We love our trees, but they also threaten our power lines
Trees are a beautiful and treasured feature of New England’s cultural landscape. In Woodbury, nearly a dozen notable town trees are among the state’s largest and most historic.
Over the past few years, the dire health of our trees has reached a crisis point due to Emerald Ash Borer and Gypsy Moth infestation, and cumulative drought conditions. As we’ve seen in recent storms, trees can wreak havoc -– knocking out power to residents and critical facilities, as well as blocking roads for our first responders. We know that the state’s tree problem is far too great for any one of us to address alone. As Woodbury’s emergency management director, tree warden and first selectwoman, and Eversource’s vegetation management director, we recognize that managing the state’s many dead and dying trees to help prevent power outages and enhance public safety requires our partnership.
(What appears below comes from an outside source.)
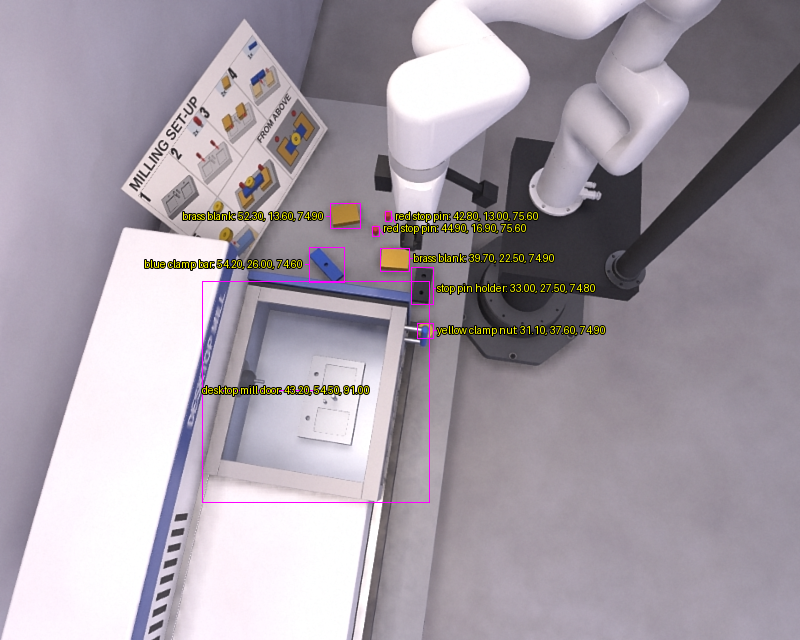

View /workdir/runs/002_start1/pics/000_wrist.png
The devastating damage that Tropical Storm Isaias left in its wake emphasized how essential year-round tree maintenance is to keep the power flowing to Connecticut homes and businesses and to prevent property damage. Tree failure is responsible for 90 percent of outages during storms in the forested Northeast, according to a recent report published by the Eversource Energy Center at the University of Connecticut. In 2020, 77 percent of Eversource customers in Connecticut who experienced power outages were impacted by tree-caused outages. With more than half of the state covered by trees, our communities depend on Eversource’s robust vegetation management programs to improve the reliability of our electric system.
Our collaborative approach is making a difference in Woodbury. Together, we’ve flagged for removal many dead and dying ash trees along the roadways that pose a threat to the reliability of electric service for the town’s residents and businesses, as well as to public safety. Electricity has enabled residents in Woodbury and throughout the state to continue working and learning in the remote environment during the pandemic. Reliable power keeps our food and some medications safe in our refrigerators. It keeps us connected with loved ones when we can’t be with them in person. Trees that were planted too close to power lines or that are unhealthy threaten these critical services and are best addressed before storms, not after.
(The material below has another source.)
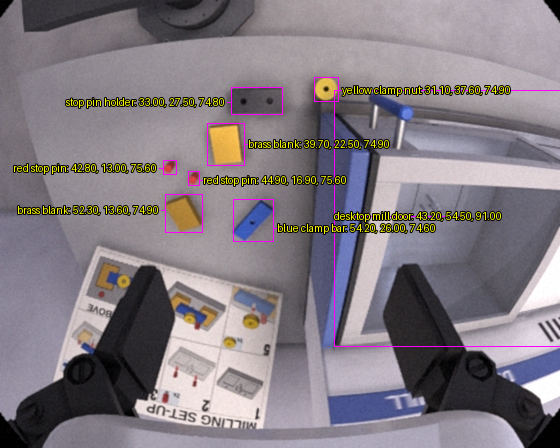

However, as the number of dead and dying trees along our streets has increased in the past few years, Eversource has documented an increase in the number of Connecticut property owners who are refusing to provide permission to address these hazardous trees. So far this year, more than 1,400 property owners have refused to allow Eversource crews to trim branches and remove hazardous trees that could cause an outage or block roads for first responders. A single outage location caused by tree damage can include a broken pole, downed trees, downed wires, a broken transformer and a broken crossarm; and just one broken pole takes crews an average of four hours to replace.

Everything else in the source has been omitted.